According to Roy's latest sketch of a conservative plan to offer universal health insurance, Medicare and Medicaid are the chief culprit in the United States' uniquely expensive healthcare system -- notwithstanding that they pay less per procedure than private insurers and patients, and that most experiments in alternatives to fee-for-service payment are located within them.

In Roy's free-market healthcare vision, Medicare and Medicaid patients would be transitioned onto deregulated health insurance exchanges, where insurers would be free to offer even skimpier insurance than the current exchange bronze plans, designed to cover just 60% of average patient costs. They might also be free to expand the ACA's age-rating, which limits the ratio of older patients' premiums to young patients' to 3-to-1, and be freed from offering the ACA's minimum essential benefits.

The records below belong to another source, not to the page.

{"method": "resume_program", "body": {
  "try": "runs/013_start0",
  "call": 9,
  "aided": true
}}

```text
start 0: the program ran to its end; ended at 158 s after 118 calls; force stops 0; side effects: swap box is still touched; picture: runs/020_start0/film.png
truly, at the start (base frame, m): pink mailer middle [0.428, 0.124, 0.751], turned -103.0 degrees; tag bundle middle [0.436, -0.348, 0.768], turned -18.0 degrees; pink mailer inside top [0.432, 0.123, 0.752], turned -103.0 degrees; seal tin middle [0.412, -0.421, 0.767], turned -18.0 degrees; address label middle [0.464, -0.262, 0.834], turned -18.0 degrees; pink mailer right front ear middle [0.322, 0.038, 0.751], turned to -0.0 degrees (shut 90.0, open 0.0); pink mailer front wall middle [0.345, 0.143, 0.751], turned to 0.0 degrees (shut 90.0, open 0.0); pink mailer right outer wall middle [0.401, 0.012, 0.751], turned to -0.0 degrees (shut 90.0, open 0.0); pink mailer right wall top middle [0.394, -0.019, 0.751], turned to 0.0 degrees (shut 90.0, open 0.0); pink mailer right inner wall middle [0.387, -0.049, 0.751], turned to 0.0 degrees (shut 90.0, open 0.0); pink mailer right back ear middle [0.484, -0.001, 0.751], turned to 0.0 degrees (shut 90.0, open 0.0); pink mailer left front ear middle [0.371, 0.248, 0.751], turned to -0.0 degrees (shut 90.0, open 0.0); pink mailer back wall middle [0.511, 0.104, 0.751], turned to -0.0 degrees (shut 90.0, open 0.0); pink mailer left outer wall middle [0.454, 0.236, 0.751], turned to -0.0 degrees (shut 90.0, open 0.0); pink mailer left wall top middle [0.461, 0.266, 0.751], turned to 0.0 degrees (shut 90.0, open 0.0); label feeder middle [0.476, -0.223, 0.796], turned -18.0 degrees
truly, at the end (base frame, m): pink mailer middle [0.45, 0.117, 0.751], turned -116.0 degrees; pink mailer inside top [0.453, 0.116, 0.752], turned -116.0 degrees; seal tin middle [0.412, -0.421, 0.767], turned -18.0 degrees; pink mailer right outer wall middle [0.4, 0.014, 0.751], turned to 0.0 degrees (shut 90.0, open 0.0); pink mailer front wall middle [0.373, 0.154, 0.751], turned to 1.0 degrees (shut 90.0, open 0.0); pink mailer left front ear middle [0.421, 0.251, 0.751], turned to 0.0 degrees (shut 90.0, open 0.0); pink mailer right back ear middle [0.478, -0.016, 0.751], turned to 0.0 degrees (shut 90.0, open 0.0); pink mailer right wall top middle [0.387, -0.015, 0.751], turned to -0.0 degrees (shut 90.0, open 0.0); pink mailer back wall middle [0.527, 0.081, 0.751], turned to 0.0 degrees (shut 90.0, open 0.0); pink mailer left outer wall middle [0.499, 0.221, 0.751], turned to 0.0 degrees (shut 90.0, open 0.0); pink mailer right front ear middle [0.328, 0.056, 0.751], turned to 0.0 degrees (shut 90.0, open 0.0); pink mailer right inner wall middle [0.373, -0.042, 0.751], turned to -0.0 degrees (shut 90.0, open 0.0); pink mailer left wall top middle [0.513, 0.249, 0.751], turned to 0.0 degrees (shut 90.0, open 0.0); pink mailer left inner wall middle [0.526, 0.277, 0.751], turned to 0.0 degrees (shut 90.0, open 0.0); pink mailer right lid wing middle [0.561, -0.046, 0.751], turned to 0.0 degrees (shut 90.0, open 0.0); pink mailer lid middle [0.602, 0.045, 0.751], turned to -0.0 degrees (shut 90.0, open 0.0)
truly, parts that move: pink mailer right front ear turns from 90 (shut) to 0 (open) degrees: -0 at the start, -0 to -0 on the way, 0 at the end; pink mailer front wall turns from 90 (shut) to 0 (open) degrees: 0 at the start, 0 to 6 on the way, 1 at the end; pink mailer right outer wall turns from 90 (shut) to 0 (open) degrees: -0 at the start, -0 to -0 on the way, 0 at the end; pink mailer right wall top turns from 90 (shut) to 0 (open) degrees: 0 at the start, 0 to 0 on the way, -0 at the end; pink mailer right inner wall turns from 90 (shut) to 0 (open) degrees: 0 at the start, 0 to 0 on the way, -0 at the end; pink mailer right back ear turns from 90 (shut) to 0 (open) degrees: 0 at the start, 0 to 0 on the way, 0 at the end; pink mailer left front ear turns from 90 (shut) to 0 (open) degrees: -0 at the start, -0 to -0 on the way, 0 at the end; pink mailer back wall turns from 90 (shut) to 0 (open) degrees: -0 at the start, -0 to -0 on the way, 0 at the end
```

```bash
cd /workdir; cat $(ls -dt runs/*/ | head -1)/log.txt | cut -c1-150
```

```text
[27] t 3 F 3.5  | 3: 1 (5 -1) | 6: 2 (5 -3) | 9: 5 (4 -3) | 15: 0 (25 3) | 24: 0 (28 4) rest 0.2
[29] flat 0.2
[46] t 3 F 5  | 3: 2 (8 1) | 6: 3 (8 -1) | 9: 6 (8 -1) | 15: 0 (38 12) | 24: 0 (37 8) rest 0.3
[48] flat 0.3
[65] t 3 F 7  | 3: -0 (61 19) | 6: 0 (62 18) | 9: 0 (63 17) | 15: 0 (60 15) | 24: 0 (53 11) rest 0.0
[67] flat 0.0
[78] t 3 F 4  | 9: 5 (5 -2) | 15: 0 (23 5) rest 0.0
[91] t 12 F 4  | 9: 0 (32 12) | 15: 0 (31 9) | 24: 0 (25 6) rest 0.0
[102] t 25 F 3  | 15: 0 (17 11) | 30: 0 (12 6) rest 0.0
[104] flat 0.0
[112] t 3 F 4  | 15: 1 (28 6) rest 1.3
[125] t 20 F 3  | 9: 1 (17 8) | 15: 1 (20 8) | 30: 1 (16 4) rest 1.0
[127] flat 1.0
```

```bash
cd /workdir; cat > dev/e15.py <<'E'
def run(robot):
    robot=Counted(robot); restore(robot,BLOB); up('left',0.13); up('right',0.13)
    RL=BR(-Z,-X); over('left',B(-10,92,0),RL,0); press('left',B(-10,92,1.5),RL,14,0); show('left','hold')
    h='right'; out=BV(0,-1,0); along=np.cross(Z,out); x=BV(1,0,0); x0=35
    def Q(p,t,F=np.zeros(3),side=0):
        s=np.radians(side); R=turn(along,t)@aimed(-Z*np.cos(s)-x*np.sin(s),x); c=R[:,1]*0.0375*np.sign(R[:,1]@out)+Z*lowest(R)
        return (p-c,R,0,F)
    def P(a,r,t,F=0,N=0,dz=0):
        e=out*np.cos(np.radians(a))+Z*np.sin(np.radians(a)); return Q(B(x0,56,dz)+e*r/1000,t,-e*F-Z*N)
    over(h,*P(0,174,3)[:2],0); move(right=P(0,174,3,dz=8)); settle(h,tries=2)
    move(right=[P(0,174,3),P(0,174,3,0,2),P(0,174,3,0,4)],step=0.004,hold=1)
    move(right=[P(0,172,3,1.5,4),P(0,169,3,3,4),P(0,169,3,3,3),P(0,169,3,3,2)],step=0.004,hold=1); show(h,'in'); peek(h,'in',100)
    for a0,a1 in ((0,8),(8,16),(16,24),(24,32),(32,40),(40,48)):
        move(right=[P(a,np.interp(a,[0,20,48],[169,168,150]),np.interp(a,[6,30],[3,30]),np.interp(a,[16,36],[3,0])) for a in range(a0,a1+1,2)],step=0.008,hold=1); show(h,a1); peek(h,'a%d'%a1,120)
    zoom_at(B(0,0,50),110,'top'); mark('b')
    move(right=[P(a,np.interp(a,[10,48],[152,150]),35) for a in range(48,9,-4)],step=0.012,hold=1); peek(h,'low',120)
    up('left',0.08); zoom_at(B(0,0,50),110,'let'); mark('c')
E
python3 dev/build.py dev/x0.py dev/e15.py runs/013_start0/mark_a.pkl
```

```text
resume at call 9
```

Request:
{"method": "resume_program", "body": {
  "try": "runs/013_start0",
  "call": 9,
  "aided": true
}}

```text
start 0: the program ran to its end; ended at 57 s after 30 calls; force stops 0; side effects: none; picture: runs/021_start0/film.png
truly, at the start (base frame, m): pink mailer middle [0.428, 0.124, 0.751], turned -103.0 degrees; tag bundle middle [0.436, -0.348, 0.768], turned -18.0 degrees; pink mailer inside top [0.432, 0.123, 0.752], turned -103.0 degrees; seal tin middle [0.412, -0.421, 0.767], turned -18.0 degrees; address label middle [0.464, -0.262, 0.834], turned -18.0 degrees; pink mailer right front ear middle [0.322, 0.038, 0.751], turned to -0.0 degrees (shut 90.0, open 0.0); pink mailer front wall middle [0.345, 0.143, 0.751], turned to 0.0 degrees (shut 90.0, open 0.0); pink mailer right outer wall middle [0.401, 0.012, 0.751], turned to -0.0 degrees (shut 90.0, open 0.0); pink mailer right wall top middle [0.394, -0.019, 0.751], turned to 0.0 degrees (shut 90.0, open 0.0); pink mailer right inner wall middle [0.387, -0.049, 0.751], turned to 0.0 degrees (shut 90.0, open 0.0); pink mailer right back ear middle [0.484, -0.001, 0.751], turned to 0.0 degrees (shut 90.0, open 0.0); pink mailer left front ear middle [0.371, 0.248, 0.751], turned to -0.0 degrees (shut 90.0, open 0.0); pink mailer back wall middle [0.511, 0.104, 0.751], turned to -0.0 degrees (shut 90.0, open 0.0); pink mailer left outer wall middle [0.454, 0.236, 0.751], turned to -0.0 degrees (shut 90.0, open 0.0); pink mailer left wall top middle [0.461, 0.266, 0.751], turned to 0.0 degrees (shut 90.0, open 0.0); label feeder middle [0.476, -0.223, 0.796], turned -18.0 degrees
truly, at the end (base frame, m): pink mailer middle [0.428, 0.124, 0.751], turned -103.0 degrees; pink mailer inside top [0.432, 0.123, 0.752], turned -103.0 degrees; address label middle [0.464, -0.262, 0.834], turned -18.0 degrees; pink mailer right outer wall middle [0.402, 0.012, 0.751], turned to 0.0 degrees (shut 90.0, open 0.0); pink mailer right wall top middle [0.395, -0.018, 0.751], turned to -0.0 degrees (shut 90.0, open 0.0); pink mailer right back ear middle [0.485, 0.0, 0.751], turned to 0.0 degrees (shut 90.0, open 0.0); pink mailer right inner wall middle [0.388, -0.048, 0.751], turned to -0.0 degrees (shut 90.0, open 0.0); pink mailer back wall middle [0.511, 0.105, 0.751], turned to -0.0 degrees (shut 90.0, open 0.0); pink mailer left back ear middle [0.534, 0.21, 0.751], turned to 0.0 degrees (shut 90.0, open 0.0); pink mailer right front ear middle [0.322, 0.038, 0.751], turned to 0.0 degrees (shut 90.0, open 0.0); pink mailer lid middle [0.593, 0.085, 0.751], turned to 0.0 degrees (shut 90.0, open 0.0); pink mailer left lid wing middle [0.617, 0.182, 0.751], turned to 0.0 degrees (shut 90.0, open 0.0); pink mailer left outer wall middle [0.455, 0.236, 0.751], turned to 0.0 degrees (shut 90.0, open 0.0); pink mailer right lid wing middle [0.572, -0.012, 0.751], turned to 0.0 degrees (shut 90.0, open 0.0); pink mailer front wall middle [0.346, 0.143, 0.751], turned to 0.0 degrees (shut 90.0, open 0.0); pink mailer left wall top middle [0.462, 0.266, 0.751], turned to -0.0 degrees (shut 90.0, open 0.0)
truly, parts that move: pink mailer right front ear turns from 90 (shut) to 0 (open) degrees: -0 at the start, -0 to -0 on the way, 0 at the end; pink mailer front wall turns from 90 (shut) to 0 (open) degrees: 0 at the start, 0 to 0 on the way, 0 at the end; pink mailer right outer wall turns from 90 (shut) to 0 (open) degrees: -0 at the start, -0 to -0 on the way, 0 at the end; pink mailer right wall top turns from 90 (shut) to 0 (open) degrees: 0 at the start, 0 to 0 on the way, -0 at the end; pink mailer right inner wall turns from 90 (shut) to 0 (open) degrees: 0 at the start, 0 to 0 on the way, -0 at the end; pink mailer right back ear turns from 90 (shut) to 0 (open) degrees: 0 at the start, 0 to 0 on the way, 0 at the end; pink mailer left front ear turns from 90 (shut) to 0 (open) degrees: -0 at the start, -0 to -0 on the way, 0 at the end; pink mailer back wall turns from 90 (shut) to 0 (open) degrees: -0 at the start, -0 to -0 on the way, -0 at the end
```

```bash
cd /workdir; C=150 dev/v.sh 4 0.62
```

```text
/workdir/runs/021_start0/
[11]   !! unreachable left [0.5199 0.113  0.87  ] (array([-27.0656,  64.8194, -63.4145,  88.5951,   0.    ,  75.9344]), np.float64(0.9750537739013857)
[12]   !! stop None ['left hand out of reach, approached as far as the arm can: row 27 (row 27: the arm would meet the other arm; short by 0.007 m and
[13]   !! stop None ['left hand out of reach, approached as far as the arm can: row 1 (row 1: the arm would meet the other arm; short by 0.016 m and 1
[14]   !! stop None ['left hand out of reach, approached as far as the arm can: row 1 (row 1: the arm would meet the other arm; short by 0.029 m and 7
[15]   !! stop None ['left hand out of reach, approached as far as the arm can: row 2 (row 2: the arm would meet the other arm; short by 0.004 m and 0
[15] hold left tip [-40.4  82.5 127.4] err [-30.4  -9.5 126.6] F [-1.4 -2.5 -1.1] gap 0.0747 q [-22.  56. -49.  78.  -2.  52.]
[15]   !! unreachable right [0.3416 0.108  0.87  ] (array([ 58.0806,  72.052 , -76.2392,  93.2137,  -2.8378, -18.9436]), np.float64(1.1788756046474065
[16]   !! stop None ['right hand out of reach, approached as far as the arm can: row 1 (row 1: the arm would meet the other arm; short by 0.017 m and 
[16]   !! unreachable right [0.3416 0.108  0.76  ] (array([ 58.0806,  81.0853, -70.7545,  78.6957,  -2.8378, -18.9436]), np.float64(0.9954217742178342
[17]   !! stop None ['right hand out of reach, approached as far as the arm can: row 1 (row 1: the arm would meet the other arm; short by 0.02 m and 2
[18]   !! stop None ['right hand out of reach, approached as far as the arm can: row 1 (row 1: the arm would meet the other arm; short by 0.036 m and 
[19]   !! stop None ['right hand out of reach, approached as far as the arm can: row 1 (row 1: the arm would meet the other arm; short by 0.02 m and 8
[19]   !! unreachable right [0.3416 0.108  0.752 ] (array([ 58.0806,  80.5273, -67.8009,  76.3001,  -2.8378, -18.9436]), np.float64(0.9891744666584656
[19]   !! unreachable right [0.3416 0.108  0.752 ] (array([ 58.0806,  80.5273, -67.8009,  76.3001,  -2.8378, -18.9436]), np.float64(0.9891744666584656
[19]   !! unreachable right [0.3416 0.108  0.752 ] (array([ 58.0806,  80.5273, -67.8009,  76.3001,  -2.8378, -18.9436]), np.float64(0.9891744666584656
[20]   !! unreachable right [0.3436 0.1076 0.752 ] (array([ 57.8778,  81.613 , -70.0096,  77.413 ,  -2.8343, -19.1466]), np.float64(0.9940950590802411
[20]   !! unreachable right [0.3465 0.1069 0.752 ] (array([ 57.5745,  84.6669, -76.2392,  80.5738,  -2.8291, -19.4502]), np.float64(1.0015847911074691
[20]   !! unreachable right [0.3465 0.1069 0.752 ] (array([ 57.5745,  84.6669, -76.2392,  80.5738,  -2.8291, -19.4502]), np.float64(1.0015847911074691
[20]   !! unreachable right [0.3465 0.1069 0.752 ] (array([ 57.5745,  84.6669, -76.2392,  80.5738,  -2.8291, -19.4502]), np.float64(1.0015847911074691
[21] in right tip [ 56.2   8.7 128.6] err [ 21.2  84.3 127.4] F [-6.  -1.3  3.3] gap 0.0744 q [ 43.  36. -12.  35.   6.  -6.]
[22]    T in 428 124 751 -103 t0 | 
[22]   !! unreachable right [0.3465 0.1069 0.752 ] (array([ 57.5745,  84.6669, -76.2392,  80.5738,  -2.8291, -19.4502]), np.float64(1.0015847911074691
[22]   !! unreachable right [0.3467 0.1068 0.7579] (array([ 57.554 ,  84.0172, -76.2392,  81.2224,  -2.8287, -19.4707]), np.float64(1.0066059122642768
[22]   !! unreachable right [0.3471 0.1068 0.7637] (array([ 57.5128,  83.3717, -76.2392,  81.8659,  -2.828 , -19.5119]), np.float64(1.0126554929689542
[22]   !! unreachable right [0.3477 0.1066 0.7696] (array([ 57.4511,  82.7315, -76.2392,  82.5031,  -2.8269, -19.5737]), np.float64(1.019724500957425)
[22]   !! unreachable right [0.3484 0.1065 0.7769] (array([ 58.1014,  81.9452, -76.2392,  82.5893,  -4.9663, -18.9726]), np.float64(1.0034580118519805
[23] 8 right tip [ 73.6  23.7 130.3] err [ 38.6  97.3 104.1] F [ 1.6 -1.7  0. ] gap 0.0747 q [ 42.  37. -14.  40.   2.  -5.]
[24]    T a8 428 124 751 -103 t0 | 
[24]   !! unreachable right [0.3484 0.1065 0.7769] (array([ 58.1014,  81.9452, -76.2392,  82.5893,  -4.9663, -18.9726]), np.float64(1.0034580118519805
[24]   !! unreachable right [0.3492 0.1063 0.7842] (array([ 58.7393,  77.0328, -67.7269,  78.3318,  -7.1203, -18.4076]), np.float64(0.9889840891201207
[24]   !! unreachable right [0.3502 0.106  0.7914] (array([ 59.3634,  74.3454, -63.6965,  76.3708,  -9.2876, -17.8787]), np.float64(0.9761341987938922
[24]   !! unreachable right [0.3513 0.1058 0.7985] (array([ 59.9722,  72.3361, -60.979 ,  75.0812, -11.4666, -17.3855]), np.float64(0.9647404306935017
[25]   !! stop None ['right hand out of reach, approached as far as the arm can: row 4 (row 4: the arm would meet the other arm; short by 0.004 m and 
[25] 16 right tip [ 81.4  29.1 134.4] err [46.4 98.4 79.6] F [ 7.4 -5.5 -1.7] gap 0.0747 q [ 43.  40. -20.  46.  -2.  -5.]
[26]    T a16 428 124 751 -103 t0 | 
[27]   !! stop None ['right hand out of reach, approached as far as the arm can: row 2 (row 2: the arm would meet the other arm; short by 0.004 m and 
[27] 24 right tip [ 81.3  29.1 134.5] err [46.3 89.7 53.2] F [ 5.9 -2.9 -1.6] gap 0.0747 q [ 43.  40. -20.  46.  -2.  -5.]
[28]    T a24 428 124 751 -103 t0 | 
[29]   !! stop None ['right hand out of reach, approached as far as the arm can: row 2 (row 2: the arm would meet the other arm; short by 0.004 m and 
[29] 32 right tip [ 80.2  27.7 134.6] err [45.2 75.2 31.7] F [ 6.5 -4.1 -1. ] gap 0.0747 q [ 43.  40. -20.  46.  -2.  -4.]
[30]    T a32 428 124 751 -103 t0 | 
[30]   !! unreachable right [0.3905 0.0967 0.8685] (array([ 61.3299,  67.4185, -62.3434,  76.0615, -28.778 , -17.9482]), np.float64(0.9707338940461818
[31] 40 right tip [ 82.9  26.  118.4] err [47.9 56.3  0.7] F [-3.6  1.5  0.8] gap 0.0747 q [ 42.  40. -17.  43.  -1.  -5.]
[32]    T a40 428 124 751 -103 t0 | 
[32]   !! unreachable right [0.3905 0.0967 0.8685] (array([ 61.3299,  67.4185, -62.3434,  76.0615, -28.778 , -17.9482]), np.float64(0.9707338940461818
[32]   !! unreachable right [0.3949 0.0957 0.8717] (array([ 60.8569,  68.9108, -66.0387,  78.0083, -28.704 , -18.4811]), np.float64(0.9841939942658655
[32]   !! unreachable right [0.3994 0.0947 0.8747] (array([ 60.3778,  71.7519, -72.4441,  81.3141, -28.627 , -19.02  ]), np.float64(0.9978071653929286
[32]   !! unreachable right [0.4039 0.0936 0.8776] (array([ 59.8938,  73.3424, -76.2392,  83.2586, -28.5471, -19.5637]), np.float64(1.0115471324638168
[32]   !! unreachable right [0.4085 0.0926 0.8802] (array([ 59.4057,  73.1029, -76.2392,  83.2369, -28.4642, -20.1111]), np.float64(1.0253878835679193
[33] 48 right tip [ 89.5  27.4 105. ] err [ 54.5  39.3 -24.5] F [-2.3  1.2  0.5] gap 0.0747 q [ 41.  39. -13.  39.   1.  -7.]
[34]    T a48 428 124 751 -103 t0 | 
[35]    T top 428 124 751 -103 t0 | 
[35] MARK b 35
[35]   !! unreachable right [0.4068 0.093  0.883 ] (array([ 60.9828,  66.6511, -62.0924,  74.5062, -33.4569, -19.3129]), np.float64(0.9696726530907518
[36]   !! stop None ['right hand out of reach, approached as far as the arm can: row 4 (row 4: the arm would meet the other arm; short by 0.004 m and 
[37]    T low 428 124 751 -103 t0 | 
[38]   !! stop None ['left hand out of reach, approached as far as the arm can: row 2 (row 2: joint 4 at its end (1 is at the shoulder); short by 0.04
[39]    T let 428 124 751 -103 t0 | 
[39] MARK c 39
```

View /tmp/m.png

To flesh out this vision, Roy touts the virtues of his two favorite national systems: those of Singapore, which features mandatory individual health savings accounts (HSAs), and  Switzerland, in which everyone buys insurance on private exchanges (subsidized for about a third of the population). But as is his wont, Roy fails to mention the feature that enables each of these systems work: strong government influence over pricing.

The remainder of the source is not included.